Schade. Die bekannten Rußland-Experten Michel Meyer und Michel Tatu (letzterer
mit seinem bahnbrechenden Buch "Macht und Ohnmacht im Kreml" (1968))
haben 1991 - 3 Wochen vor dem Putsch gegen Gorbatschow - einen Thriller
vorgelegt, in dem gerade gegen Gorbatschow geputscht wird. Die Duplizität der
Ereignisse war so offensichtlich, daß der Spiegel in der Putschwoche eine
begeisterte Rezension über dieses Buch schrieb. Leider hielt der Titel nicht,
was er versprach. Zwar beweisen die Autoren erhebliche Kenntnisse über Rußland
und die sowjetische Staats- und Regierungsspitze mit zahlreichen Anspielungen
(etwa über den mysteriösen Absturz des sowjetischen Generalstabschefs Birjusows
und des ZK-Abteilungsleiters des Militärs nach Chruschtschows Sturz). Insgesamt
jedoch wird dieses Wissen mit einer sehr langatmigen Geschichte verbunden, nach
dem Motto: Gorbatschow hat einen Putsch inszeniert, um seine Widersacher
loszuwerden. Wenn man bedenkt, daß nicht Gorbatschow, sondern - wenn überhaupt -
Jelzin der Nutznießer des Putsches war, so ist zwar die genaue Analyse der
sowjetischen Machtverhältnisse und des Ablaufes des Putsches interessant (fast
genauso erfolgte er 3 Wochen nach Erscheinen des Buches), jedoch haben die
Autoren versäumt, den Thriller glaubwürdig zu gestalten; unglaubhafte
Action-Szenen und Personen (die Charakterisierung ist ebenfalls nicht stimmig),
so daß es sich nach meiner Überzeugung um eine Schnellproduktion handelt.
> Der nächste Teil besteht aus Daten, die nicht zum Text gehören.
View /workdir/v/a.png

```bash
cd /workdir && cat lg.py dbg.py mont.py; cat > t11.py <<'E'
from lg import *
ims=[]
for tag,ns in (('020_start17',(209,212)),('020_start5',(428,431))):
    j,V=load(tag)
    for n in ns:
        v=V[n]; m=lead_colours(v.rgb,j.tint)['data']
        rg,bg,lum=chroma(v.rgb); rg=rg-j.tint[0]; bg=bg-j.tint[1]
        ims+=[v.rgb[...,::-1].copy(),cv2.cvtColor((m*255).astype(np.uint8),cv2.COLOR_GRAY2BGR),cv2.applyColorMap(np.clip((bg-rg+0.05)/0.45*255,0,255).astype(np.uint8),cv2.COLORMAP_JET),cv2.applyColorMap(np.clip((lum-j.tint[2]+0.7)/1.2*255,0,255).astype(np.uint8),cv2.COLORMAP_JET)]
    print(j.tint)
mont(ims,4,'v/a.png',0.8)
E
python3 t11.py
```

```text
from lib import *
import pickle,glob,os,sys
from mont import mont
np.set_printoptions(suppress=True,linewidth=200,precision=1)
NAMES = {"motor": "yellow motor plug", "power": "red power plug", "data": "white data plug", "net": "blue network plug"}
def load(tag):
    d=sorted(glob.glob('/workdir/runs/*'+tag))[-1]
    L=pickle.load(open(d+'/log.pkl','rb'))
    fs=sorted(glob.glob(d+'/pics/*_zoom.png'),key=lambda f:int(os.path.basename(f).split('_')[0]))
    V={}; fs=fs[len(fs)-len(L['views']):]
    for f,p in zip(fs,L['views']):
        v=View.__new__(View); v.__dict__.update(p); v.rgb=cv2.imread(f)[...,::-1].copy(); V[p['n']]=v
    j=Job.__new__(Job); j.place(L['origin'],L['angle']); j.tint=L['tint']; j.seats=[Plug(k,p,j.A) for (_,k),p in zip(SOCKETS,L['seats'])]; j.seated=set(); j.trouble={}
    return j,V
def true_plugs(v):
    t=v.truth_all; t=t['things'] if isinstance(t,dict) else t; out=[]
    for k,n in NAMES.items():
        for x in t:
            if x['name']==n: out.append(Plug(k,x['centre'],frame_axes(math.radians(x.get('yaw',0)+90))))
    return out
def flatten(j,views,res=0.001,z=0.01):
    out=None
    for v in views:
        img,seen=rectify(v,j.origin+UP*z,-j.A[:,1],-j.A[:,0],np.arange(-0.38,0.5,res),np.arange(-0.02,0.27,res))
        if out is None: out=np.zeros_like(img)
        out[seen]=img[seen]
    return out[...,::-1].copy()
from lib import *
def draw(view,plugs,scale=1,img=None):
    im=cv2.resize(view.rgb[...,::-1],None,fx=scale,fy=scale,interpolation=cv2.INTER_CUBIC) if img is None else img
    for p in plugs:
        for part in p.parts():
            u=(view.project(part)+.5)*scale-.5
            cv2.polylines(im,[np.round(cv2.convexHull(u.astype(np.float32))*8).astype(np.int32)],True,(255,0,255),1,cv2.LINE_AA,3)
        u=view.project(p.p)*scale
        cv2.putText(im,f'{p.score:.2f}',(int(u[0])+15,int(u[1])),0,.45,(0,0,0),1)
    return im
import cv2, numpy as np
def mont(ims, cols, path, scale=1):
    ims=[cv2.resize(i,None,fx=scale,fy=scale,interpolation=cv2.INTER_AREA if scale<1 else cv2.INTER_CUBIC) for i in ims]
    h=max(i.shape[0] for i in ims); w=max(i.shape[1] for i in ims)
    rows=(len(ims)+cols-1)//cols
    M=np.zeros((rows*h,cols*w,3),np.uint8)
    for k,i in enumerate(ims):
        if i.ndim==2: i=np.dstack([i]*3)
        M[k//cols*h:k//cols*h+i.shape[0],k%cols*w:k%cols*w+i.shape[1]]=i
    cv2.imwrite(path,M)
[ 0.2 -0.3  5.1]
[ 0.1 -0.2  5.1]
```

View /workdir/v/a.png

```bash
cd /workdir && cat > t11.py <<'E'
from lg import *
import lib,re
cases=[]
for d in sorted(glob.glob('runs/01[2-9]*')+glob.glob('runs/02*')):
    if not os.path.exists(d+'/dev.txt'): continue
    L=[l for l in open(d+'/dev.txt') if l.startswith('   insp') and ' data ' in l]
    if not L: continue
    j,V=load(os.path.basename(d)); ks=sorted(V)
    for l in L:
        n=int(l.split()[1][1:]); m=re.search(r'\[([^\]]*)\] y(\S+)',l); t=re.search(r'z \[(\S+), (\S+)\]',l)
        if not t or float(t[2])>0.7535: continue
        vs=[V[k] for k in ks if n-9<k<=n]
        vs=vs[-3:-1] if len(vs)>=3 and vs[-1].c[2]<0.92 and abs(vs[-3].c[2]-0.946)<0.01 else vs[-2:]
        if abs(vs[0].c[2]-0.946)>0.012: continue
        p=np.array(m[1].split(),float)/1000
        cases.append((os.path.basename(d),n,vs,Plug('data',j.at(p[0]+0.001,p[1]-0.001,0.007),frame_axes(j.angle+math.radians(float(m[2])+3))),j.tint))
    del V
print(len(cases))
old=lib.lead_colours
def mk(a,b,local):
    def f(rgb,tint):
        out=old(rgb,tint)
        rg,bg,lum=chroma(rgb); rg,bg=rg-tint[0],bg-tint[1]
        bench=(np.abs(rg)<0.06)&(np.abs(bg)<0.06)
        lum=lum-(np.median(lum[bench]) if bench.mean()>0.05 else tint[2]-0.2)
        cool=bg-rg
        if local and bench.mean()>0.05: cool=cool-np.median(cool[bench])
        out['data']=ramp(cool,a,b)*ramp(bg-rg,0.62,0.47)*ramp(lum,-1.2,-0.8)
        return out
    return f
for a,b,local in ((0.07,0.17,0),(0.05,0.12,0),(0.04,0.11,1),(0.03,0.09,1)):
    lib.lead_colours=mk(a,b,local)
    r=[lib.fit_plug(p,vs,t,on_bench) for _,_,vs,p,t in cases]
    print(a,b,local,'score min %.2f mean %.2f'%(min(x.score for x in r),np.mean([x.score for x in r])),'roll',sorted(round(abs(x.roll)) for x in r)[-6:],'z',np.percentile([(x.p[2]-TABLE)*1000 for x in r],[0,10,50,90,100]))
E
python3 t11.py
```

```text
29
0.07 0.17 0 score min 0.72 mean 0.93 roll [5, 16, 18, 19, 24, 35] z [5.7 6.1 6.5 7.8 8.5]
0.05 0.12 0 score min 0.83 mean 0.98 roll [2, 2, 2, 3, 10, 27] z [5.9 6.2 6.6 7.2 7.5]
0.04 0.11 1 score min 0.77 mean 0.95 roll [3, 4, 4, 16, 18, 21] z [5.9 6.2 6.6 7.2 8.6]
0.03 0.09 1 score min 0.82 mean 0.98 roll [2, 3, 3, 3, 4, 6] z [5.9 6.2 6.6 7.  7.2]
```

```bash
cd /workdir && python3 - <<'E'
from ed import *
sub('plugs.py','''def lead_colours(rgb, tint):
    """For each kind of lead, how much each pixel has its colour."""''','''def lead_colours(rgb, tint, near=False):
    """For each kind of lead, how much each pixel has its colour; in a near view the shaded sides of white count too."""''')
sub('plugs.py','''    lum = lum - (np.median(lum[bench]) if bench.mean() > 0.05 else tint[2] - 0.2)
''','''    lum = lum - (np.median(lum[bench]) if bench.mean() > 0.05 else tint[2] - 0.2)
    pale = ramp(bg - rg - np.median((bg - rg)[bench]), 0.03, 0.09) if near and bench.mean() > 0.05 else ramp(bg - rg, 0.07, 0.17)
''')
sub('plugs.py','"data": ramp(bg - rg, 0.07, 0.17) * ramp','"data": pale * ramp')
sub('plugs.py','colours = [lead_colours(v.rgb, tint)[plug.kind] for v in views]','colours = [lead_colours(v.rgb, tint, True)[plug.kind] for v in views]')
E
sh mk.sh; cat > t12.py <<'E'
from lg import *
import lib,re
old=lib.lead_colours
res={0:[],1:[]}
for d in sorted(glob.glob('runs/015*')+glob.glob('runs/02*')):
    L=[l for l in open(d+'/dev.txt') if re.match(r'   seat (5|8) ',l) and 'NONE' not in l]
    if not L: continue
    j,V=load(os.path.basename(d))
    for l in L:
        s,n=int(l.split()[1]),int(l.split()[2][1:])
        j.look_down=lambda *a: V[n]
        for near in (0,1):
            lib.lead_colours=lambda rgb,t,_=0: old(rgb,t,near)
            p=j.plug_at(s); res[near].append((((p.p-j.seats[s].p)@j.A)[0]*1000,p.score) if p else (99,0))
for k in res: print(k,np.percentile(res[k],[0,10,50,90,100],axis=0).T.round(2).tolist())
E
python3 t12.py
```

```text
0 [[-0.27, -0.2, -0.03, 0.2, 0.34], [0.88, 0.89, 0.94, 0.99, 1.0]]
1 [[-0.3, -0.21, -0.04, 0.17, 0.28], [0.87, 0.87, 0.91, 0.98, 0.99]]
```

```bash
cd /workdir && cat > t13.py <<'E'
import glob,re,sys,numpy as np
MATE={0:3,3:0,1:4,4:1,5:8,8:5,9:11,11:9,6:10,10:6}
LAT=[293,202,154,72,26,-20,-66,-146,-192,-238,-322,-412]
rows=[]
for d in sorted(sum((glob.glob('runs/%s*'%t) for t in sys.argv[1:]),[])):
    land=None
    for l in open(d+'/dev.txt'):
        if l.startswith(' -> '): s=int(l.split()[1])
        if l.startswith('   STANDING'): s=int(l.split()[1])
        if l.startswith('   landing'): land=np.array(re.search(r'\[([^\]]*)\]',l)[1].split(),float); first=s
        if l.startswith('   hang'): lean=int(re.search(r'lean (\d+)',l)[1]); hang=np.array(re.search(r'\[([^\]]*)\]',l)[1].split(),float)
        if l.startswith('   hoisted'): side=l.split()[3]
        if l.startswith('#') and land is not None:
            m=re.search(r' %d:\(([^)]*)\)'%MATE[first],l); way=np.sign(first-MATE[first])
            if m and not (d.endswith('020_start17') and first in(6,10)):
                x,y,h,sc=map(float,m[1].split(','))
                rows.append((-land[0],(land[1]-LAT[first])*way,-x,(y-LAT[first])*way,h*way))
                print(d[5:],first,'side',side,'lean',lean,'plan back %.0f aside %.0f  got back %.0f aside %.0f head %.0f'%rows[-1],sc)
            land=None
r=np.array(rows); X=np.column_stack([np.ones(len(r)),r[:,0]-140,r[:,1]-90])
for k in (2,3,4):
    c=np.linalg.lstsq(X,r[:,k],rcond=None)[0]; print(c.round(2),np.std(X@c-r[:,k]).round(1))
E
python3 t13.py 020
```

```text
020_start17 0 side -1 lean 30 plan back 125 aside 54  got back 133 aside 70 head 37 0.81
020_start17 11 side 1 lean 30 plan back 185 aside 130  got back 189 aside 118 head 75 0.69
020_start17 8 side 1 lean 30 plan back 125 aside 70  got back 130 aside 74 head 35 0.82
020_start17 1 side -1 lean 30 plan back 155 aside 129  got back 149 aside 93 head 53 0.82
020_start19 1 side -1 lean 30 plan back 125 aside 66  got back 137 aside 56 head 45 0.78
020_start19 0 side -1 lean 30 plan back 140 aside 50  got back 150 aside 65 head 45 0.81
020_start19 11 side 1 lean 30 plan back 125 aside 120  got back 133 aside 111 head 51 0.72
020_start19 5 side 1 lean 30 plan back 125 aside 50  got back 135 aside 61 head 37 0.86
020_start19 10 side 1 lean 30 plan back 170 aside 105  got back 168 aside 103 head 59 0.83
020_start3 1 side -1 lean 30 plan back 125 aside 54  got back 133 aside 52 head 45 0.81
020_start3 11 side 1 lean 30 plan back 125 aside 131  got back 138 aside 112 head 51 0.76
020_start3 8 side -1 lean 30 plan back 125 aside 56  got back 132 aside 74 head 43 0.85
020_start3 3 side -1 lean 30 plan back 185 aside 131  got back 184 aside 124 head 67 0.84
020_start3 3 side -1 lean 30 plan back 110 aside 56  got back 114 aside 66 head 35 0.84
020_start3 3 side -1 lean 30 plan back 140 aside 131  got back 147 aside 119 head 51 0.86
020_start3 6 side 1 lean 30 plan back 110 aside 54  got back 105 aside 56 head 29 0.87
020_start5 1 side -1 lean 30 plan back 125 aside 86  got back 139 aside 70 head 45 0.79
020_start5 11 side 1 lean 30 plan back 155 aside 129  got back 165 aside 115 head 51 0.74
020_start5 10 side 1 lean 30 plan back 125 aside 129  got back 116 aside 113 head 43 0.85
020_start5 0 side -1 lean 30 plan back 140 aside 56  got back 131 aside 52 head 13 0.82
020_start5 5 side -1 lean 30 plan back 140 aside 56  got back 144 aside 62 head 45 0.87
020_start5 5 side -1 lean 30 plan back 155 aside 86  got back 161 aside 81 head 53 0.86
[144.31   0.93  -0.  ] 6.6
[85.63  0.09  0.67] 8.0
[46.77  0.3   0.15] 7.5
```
Schade, hätten die Autoren mehr Sorgfalt auf die Thrillerhandlung gelegt, wäre
mehr dabei herausgekommen. So ist der Roman für mich weder Fisch noch Fleisch:
der politische Teil ist für Thrillerleser zu ausführlich und zu langatmig, für
Politikinteressierte ist wiederum die Thrillerhandlung zu unglaubwürdig.
Fazit
Etwas mehr Sorgfalt statt Schielen nach Verkaufserfolg hätte dem Buch gut getan.